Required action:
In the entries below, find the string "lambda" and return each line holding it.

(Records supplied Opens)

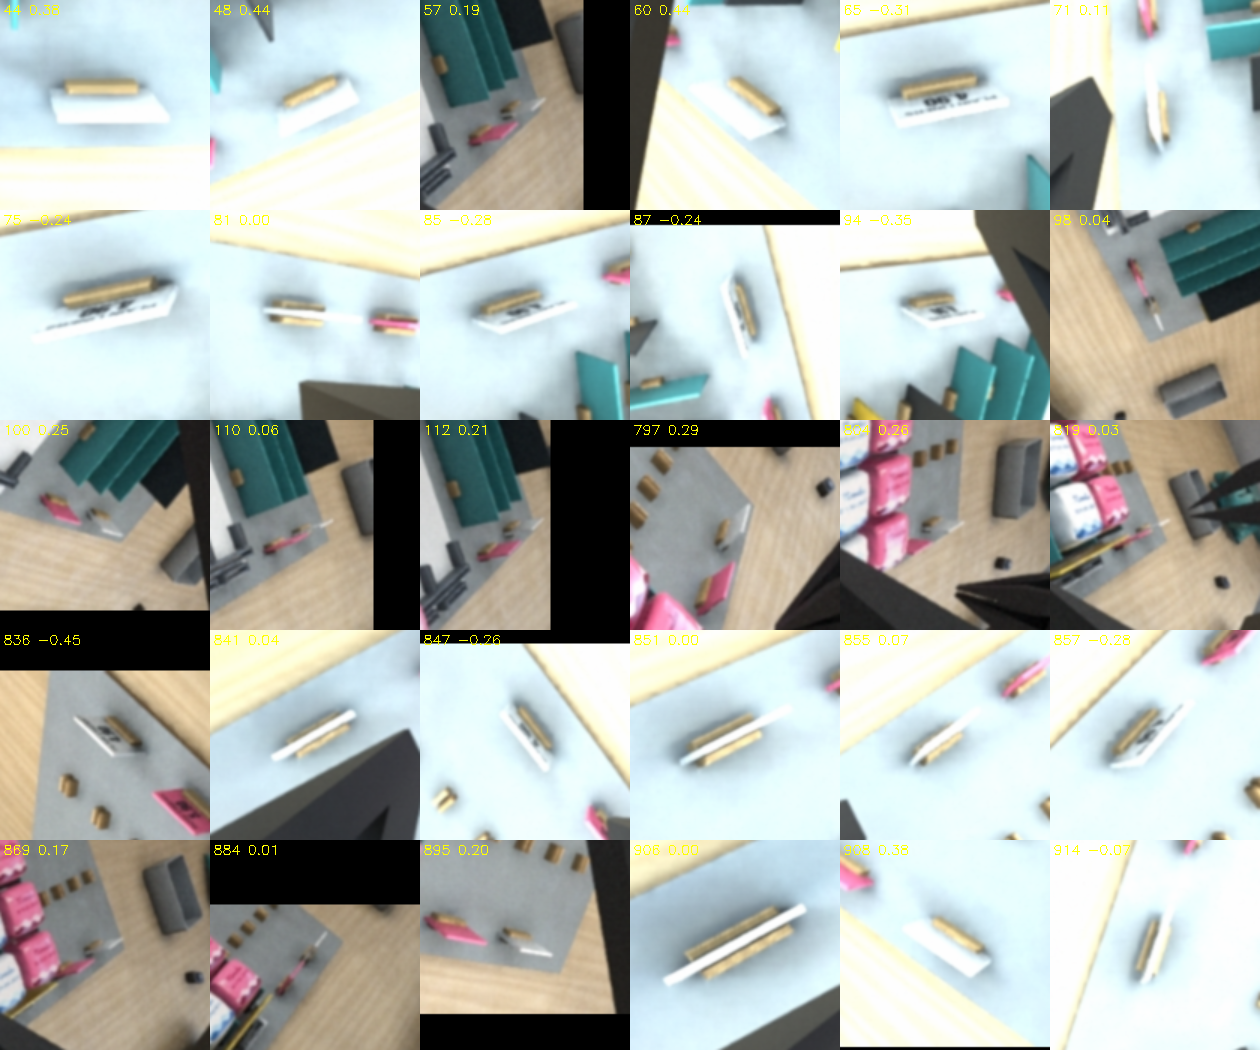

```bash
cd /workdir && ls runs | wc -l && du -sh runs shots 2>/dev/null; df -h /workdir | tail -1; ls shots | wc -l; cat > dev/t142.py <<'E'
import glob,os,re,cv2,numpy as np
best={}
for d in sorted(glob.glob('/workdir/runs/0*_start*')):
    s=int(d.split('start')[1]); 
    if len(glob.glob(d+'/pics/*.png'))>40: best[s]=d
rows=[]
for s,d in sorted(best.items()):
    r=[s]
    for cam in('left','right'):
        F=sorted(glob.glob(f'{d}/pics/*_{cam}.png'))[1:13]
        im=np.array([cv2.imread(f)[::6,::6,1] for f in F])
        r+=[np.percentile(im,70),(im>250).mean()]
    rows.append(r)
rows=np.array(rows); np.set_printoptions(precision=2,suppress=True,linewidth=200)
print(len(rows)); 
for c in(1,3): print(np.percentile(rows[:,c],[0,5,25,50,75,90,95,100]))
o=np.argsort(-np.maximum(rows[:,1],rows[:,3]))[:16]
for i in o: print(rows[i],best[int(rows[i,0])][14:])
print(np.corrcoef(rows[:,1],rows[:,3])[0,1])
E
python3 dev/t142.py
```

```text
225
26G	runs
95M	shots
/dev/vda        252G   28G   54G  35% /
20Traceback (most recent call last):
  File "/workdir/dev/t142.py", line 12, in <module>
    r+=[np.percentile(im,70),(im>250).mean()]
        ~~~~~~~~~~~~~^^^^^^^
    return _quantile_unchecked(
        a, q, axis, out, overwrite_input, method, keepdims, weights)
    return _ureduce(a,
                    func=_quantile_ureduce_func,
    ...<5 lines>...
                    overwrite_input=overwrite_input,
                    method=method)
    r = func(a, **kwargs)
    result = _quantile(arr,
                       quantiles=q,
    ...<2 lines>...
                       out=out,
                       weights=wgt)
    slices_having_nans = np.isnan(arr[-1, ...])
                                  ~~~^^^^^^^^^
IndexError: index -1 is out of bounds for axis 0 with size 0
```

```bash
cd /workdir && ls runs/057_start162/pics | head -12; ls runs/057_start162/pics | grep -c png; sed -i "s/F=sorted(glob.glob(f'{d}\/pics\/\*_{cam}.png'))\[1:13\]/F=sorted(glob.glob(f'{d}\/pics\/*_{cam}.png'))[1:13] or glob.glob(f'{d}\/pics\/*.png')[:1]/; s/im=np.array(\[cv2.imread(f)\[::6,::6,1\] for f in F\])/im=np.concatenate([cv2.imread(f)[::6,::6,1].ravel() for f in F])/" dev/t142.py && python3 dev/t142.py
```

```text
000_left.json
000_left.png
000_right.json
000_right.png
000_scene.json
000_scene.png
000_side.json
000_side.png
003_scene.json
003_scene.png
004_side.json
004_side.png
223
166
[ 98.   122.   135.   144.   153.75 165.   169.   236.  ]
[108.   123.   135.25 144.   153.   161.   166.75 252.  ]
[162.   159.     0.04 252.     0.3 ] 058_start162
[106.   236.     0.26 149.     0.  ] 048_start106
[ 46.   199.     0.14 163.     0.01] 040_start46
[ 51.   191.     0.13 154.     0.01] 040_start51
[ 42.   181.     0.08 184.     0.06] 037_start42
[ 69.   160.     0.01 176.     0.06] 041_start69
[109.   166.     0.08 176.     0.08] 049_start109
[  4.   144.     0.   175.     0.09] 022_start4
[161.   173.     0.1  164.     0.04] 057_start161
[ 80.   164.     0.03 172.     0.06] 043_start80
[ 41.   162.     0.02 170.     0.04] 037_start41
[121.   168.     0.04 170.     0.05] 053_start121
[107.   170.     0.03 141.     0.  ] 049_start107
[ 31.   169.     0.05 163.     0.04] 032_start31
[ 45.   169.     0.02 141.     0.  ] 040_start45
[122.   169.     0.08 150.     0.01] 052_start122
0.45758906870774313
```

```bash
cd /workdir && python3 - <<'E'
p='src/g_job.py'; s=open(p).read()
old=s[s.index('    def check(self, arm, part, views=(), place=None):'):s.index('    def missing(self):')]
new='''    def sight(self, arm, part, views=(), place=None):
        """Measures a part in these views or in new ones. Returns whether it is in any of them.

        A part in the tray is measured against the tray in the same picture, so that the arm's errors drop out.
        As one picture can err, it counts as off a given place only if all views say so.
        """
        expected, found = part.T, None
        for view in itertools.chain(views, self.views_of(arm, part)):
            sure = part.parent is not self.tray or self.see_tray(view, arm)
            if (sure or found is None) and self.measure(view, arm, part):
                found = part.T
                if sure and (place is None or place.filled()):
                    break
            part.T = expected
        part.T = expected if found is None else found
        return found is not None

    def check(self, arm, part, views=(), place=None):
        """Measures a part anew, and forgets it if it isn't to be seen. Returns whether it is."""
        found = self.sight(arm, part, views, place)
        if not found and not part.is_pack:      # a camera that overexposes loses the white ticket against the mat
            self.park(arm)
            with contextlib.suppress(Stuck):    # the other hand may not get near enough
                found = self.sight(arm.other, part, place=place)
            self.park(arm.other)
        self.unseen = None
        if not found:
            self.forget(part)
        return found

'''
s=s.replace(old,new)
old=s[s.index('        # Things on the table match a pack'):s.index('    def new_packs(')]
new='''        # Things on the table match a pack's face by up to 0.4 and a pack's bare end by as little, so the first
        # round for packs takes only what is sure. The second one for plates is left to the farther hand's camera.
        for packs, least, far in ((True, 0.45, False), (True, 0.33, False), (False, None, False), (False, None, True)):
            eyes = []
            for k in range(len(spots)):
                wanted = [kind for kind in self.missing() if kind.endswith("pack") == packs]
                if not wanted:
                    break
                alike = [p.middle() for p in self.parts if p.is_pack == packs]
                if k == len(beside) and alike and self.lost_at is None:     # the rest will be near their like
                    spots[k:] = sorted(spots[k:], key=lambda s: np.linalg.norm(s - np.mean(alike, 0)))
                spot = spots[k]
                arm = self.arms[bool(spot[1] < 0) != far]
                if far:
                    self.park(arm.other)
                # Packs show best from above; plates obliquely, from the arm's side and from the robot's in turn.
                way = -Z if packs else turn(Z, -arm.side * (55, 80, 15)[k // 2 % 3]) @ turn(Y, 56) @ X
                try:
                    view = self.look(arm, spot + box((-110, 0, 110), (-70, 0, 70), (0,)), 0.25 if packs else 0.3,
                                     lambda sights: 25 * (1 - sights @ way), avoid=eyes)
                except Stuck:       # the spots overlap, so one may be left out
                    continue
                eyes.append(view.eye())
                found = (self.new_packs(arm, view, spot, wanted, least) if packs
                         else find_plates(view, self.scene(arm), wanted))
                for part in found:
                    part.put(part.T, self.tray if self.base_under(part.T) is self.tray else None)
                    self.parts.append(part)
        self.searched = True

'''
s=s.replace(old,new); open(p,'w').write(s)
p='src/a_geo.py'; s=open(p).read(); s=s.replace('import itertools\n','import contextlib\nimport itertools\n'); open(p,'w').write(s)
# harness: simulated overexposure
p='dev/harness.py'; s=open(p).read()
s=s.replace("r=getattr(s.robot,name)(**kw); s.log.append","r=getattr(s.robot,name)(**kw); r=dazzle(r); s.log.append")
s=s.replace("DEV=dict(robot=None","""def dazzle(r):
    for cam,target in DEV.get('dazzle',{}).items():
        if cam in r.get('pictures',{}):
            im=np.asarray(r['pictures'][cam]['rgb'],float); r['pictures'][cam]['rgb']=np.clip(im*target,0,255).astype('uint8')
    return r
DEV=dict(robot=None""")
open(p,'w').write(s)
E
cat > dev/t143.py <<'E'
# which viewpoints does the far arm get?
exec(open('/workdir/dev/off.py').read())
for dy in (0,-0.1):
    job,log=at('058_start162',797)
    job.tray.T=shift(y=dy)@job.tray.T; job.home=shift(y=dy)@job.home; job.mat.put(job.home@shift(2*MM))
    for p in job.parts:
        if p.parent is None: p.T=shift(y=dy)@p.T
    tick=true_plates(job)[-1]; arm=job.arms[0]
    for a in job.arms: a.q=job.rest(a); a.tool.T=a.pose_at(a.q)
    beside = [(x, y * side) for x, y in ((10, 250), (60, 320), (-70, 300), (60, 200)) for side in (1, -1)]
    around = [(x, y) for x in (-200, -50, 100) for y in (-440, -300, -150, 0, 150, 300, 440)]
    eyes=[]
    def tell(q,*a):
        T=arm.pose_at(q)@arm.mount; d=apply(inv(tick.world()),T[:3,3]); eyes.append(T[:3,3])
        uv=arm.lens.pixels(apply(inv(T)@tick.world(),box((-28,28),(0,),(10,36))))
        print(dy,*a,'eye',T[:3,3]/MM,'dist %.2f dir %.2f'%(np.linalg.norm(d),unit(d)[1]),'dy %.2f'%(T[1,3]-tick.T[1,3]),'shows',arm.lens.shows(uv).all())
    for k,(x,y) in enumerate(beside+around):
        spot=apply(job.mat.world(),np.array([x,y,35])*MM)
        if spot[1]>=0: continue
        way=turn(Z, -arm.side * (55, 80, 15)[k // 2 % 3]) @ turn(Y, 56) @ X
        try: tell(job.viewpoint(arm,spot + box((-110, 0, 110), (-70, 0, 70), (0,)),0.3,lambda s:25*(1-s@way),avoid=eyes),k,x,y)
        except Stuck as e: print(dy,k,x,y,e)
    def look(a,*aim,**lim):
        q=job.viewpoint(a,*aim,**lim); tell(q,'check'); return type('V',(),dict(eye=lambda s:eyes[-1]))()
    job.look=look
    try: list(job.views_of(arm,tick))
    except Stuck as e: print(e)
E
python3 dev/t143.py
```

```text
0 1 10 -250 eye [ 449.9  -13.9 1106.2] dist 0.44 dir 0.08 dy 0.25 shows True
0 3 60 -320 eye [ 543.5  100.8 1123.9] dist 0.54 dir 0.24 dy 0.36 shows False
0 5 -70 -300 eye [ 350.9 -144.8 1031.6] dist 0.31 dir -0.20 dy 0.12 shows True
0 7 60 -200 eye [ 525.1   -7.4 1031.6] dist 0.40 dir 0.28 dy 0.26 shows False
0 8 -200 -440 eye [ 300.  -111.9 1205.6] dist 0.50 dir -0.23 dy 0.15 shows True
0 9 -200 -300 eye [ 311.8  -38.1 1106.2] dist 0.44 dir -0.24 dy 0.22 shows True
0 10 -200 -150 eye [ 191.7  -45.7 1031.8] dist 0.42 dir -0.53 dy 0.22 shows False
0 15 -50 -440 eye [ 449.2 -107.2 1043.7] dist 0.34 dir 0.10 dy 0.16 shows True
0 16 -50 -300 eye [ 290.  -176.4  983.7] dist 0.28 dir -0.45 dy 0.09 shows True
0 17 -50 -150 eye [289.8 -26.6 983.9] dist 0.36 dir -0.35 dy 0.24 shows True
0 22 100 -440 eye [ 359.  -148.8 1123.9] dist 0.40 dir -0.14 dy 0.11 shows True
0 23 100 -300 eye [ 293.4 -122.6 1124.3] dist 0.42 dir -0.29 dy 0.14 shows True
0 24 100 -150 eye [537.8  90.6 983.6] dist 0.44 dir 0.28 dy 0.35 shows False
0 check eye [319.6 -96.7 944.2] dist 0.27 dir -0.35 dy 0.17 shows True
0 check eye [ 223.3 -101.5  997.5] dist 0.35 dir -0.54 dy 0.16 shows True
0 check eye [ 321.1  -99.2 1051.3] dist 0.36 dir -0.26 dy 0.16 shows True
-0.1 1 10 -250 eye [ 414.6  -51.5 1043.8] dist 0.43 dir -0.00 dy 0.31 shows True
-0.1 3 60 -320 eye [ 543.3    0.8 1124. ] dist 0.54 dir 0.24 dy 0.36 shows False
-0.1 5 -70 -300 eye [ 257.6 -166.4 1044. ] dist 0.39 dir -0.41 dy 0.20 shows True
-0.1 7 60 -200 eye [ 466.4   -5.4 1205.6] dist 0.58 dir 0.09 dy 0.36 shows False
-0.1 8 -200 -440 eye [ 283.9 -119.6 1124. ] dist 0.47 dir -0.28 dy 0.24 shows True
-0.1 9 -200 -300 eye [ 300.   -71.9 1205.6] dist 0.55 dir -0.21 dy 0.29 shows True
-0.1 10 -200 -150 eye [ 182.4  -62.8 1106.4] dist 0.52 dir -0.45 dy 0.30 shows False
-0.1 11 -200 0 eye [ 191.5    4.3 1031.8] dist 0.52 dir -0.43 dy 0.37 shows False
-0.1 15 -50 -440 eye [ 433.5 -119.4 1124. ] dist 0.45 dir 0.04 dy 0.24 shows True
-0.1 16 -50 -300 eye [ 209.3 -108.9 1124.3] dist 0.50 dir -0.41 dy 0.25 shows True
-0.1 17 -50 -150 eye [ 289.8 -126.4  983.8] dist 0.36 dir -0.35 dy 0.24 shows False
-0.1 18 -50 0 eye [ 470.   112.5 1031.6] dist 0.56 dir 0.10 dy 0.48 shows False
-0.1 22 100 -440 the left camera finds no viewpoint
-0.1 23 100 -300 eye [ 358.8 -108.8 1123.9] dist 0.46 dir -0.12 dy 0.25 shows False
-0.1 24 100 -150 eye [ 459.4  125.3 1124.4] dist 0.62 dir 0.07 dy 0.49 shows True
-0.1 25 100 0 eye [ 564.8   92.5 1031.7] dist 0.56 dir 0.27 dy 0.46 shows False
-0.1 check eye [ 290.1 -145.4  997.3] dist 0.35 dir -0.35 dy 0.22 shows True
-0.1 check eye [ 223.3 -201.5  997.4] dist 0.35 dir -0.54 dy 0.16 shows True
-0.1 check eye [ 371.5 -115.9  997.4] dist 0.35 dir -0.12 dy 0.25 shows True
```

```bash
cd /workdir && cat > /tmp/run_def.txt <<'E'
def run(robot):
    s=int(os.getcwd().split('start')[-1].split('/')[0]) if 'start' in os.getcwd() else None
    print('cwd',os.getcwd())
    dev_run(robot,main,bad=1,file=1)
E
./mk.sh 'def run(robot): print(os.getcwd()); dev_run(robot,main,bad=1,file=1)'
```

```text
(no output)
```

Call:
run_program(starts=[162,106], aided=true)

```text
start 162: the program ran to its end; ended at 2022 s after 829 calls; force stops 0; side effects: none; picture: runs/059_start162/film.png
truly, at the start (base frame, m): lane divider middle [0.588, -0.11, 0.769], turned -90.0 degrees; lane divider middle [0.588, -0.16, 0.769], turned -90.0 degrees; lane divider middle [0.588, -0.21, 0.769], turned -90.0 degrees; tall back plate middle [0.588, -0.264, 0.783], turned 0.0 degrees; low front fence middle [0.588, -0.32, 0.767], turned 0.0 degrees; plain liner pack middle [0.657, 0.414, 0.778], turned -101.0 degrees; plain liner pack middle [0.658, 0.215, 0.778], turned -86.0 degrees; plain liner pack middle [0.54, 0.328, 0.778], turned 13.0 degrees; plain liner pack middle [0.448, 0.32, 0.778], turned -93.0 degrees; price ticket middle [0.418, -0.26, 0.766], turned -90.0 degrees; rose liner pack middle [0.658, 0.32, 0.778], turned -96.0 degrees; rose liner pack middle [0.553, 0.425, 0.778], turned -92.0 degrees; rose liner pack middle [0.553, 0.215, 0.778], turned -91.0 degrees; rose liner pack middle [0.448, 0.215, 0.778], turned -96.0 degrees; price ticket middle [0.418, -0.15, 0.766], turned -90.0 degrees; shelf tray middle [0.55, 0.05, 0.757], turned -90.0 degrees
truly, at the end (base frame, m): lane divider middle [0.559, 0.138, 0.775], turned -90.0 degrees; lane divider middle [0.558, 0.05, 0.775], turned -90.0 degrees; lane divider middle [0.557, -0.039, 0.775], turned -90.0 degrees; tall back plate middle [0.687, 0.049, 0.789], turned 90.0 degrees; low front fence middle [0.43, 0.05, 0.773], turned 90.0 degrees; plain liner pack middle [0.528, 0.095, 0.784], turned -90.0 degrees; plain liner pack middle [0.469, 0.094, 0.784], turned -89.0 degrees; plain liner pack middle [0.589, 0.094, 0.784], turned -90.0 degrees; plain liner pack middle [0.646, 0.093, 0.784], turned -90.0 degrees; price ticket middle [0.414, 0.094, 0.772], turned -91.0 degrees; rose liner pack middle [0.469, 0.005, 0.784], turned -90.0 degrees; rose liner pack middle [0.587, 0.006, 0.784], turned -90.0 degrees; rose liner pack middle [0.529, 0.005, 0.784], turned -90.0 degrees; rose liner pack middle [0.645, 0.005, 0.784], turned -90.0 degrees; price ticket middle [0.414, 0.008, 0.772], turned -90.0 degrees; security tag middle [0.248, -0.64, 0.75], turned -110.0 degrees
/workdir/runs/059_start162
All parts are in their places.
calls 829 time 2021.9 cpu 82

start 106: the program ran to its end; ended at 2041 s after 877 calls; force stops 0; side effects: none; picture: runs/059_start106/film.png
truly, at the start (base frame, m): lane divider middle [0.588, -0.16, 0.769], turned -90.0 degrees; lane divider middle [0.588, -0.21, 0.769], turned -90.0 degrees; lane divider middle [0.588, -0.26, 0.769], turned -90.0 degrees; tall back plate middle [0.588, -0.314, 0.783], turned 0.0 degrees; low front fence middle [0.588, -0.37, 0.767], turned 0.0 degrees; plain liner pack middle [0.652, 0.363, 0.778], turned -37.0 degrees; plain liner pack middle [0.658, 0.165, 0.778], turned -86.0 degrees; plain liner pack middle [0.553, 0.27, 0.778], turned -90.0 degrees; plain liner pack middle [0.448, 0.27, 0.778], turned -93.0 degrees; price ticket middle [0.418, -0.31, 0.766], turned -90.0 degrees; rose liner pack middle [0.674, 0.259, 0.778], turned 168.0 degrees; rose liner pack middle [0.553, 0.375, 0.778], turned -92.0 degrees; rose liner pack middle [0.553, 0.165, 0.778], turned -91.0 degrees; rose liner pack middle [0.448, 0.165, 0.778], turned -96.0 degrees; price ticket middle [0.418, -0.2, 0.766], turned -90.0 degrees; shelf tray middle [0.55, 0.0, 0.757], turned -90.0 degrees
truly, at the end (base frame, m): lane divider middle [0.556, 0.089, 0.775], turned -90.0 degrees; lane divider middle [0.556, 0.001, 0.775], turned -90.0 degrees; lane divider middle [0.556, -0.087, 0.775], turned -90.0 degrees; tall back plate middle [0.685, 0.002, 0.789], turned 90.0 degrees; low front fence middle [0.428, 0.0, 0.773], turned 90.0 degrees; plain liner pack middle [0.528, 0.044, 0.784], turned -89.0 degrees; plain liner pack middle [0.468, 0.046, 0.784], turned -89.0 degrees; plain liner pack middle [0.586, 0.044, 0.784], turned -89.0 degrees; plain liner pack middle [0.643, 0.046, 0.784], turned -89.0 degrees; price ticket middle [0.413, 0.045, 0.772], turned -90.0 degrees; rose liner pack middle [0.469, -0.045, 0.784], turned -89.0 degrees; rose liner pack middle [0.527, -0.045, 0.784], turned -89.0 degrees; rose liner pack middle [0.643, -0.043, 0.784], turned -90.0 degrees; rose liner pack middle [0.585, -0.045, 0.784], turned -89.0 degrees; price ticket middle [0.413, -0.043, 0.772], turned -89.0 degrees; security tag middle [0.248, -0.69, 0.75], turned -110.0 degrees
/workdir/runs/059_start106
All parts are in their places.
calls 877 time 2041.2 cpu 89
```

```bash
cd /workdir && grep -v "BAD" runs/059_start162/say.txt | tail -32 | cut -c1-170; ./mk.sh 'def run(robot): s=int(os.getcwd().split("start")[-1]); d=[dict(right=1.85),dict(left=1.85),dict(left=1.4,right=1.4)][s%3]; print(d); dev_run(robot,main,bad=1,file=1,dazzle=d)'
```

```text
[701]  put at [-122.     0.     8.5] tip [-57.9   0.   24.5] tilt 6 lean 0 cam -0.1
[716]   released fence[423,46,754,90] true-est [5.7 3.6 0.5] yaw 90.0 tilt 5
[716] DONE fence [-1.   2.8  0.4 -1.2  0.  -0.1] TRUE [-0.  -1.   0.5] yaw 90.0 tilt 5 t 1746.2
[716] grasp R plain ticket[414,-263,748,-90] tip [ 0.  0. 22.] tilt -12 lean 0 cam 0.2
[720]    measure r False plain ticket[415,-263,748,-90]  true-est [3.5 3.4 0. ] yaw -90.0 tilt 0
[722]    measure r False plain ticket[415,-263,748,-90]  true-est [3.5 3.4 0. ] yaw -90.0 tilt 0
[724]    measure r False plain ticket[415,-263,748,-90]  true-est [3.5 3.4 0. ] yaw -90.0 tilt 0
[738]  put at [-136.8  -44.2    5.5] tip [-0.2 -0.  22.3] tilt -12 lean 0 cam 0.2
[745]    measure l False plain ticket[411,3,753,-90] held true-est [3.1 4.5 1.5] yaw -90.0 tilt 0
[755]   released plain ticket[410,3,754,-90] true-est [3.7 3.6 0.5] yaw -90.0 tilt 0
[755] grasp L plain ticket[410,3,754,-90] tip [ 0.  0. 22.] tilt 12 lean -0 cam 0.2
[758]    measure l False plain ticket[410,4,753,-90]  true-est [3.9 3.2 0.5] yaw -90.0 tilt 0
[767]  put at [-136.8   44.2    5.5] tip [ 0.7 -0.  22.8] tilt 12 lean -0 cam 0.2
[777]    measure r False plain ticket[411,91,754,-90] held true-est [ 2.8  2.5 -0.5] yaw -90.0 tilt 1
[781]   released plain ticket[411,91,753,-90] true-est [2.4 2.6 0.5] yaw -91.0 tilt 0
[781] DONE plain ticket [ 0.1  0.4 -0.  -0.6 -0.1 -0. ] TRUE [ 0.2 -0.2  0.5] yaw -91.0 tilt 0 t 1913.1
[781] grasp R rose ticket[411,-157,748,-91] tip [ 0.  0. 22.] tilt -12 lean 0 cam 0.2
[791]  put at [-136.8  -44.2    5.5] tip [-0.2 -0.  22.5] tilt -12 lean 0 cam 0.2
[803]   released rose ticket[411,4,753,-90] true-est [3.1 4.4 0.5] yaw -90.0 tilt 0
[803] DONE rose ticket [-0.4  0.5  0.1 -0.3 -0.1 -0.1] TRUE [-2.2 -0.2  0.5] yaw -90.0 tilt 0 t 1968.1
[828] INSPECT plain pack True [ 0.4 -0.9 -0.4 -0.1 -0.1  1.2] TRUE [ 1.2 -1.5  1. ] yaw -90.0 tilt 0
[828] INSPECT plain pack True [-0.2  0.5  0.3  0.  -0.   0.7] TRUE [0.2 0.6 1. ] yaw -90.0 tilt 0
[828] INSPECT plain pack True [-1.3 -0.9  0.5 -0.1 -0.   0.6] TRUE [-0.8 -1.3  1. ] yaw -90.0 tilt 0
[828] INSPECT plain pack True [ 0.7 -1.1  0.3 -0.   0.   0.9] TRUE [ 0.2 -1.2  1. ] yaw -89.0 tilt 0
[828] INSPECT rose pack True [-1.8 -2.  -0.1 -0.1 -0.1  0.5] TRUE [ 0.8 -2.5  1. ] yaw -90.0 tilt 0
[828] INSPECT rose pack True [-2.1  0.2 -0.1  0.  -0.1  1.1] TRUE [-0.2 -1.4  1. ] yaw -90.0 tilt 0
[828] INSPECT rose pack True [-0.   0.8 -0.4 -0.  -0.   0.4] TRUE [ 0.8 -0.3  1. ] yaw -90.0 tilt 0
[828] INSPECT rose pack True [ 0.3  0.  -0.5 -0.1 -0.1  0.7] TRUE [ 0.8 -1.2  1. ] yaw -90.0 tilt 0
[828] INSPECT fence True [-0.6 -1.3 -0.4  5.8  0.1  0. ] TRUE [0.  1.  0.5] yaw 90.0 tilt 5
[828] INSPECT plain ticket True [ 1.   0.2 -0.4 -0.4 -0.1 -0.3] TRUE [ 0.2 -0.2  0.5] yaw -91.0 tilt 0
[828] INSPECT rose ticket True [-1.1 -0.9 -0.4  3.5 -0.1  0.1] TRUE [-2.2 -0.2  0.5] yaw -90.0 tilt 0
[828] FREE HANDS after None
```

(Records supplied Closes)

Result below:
                    spots[k:] = sorted(spots[k:], key=lambda s: np.linalg.norm(s - np.mean(alike, 0)))
                                     lambda sights: 25 * (1 - sights @ way), avoid=eyes)
        try: tell(job.viewpoint(arm,spot + box((-110, 0, 110), (-70, 0, 70), (0,)),0.3,lambda s:25*(1-s@way),avoid=eyes),k,x,y)
        q=job.viewpoint(a,*aim,**lim); tell(q,'check'); return type('V',(),dict(eye=lambda s:eyes[-1]))()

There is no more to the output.